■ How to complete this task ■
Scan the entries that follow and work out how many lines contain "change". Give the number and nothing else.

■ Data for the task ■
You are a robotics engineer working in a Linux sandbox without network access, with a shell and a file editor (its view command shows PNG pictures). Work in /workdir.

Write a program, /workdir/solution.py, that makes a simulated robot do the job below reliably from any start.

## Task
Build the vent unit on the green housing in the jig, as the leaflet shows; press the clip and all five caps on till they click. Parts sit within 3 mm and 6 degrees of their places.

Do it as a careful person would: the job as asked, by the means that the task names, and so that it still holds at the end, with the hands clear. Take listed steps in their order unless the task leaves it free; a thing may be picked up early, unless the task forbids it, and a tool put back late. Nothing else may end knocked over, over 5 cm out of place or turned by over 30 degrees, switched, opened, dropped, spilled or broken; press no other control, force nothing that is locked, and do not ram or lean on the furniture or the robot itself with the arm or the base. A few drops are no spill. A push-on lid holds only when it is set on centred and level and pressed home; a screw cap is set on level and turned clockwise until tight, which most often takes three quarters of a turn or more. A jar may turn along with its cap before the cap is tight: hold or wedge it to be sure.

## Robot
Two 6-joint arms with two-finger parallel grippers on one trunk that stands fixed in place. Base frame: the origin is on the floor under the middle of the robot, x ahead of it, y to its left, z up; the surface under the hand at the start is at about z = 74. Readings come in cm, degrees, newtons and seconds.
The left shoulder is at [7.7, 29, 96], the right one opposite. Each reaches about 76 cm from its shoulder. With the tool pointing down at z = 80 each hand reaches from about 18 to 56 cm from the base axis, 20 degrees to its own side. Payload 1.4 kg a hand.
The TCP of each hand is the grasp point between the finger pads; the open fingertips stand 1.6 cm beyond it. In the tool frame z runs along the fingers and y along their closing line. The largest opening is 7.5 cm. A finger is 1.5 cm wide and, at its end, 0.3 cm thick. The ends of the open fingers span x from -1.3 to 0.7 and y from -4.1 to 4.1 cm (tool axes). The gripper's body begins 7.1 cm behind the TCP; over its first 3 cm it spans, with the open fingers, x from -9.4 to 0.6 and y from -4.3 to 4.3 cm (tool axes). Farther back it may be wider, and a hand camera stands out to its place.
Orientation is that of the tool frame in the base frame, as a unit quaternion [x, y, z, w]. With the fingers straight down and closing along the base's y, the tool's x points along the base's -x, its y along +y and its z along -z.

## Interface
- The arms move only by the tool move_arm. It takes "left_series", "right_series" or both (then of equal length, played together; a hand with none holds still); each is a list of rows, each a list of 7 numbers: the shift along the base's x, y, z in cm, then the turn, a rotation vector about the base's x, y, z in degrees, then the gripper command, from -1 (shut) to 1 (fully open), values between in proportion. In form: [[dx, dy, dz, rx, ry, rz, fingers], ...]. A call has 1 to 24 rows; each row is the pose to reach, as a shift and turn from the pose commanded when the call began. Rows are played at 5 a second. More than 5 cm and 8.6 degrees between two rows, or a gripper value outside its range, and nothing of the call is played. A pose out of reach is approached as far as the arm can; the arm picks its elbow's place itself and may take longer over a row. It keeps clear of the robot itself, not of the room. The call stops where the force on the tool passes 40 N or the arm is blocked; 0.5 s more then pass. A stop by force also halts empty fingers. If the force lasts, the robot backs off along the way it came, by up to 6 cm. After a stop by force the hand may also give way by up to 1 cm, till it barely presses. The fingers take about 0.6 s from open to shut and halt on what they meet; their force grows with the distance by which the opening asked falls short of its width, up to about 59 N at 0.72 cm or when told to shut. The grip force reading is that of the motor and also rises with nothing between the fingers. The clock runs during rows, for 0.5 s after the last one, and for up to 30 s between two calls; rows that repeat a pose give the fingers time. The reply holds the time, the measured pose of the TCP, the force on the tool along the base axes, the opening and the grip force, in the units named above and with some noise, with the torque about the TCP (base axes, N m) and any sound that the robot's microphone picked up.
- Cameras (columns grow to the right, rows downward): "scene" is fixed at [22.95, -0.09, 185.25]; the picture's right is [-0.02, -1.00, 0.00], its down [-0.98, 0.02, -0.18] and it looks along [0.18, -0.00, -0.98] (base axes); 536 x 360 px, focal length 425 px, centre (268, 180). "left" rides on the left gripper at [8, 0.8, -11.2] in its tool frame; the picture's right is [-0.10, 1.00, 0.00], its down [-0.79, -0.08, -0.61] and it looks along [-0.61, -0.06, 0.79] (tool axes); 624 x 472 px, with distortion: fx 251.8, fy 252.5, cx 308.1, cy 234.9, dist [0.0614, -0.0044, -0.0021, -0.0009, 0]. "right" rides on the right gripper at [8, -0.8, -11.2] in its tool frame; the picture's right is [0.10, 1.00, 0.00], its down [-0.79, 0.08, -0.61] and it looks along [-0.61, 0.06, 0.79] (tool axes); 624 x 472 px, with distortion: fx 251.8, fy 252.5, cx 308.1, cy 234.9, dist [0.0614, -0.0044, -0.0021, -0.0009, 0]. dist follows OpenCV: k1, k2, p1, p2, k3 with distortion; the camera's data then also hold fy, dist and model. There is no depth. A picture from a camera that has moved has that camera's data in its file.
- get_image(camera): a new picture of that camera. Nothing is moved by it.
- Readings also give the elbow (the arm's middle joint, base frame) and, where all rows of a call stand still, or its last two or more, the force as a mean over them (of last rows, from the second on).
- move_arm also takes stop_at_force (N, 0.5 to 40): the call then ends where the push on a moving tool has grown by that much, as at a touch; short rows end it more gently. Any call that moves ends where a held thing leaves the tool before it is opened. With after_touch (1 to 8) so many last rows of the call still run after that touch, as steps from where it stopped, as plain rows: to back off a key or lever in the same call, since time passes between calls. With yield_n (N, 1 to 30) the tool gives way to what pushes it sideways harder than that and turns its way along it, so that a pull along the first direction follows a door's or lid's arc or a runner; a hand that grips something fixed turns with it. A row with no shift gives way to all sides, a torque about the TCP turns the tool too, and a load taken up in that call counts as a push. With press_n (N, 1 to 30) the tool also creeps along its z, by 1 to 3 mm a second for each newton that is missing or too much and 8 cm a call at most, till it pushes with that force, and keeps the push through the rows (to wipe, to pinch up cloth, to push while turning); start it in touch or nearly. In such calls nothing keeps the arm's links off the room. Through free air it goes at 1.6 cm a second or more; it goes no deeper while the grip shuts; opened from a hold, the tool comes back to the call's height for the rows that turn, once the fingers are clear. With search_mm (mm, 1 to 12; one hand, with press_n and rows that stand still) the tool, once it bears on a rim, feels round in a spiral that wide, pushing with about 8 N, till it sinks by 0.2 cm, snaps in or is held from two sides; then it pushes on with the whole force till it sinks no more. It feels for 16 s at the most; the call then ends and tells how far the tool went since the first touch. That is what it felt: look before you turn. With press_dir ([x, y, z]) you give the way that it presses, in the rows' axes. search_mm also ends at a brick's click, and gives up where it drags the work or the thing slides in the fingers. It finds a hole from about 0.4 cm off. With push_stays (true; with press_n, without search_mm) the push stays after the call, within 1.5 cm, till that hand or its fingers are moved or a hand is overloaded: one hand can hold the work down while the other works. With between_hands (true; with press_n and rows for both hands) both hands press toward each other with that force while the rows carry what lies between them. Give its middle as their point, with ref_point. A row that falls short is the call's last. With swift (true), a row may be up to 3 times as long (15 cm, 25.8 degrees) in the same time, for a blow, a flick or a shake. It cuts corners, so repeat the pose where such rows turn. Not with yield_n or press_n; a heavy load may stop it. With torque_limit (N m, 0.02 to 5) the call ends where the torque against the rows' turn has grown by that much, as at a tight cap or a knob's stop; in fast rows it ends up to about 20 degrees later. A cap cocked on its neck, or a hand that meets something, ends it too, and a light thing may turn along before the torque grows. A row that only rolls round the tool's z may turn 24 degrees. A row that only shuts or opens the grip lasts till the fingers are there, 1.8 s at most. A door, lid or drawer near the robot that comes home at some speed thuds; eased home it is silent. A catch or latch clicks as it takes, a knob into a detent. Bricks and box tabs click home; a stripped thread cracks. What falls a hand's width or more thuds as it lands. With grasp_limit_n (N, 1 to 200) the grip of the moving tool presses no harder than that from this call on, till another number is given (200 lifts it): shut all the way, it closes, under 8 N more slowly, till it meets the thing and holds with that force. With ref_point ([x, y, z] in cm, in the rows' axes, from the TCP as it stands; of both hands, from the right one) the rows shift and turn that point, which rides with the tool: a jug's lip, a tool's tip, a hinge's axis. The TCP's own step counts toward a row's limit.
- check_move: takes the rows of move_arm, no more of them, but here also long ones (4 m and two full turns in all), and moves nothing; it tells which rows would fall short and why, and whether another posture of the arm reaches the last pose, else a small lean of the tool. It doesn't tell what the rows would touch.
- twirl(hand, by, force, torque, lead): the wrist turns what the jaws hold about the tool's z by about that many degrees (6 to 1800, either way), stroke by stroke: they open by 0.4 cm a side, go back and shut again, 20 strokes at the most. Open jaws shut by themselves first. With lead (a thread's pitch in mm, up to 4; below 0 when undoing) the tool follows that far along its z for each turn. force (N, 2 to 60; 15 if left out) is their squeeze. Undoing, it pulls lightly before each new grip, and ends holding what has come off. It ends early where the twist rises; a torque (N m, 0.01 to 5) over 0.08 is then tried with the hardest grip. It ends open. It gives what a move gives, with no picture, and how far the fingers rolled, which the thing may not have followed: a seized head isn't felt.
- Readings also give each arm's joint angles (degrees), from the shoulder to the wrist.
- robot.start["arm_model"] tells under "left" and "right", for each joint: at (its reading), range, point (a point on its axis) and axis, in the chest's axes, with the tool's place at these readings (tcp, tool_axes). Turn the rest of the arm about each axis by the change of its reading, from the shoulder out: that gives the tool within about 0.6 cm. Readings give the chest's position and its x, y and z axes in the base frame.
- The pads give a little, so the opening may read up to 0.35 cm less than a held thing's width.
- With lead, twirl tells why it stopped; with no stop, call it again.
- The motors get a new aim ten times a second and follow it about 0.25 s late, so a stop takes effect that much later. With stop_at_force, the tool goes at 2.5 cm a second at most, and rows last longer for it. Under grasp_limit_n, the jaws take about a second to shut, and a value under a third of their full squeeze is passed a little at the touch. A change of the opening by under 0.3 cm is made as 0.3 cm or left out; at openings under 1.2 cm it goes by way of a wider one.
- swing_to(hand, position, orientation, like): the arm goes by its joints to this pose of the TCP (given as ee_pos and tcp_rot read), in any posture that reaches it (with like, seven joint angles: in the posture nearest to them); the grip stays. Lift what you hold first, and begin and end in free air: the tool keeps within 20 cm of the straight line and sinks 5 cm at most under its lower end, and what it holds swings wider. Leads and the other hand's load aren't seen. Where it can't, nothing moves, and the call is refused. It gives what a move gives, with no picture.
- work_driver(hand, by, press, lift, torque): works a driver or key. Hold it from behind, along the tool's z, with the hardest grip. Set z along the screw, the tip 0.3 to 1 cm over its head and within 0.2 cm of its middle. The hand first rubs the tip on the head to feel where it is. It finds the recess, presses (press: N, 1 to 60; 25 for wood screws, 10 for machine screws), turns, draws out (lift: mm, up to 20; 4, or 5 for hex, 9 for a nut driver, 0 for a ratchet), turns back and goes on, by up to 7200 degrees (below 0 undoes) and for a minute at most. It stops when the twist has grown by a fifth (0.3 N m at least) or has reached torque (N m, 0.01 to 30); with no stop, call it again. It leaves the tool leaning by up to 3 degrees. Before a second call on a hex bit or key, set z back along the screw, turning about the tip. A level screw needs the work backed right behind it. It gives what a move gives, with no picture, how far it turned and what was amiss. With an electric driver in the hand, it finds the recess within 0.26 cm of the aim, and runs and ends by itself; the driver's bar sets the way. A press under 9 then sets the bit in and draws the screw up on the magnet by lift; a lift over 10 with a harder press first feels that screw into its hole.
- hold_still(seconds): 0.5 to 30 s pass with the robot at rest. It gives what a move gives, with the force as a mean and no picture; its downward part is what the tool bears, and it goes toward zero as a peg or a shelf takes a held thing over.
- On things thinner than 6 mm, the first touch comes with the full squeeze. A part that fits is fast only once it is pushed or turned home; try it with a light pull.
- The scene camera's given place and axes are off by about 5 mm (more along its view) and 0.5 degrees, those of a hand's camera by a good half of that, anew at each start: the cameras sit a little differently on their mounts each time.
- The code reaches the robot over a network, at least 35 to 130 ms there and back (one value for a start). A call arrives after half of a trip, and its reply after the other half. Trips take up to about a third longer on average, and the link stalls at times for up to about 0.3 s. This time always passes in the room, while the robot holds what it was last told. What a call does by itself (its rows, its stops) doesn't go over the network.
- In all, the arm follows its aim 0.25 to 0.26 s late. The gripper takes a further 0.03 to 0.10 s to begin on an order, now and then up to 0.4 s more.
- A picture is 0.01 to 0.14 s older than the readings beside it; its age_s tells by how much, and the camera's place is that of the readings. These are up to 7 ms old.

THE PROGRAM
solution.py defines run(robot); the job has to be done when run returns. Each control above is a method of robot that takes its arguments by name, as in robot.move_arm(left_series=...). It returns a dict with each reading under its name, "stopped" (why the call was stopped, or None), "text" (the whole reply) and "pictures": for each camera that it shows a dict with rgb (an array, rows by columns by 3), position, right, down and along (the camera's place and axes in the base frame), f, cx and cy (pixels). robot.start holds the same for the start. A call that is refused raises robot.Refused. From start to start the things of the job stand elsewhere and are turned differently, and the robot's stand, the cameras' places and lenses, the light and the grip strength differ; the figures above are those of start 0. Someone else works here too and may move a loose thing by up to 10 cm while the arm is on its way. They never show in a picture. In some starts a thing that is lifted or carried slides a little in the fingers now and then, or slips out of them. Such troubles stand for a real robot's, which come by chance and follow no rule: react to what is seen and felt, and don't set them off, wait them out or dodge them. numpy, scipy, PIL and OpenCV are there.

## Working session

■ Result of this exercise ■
2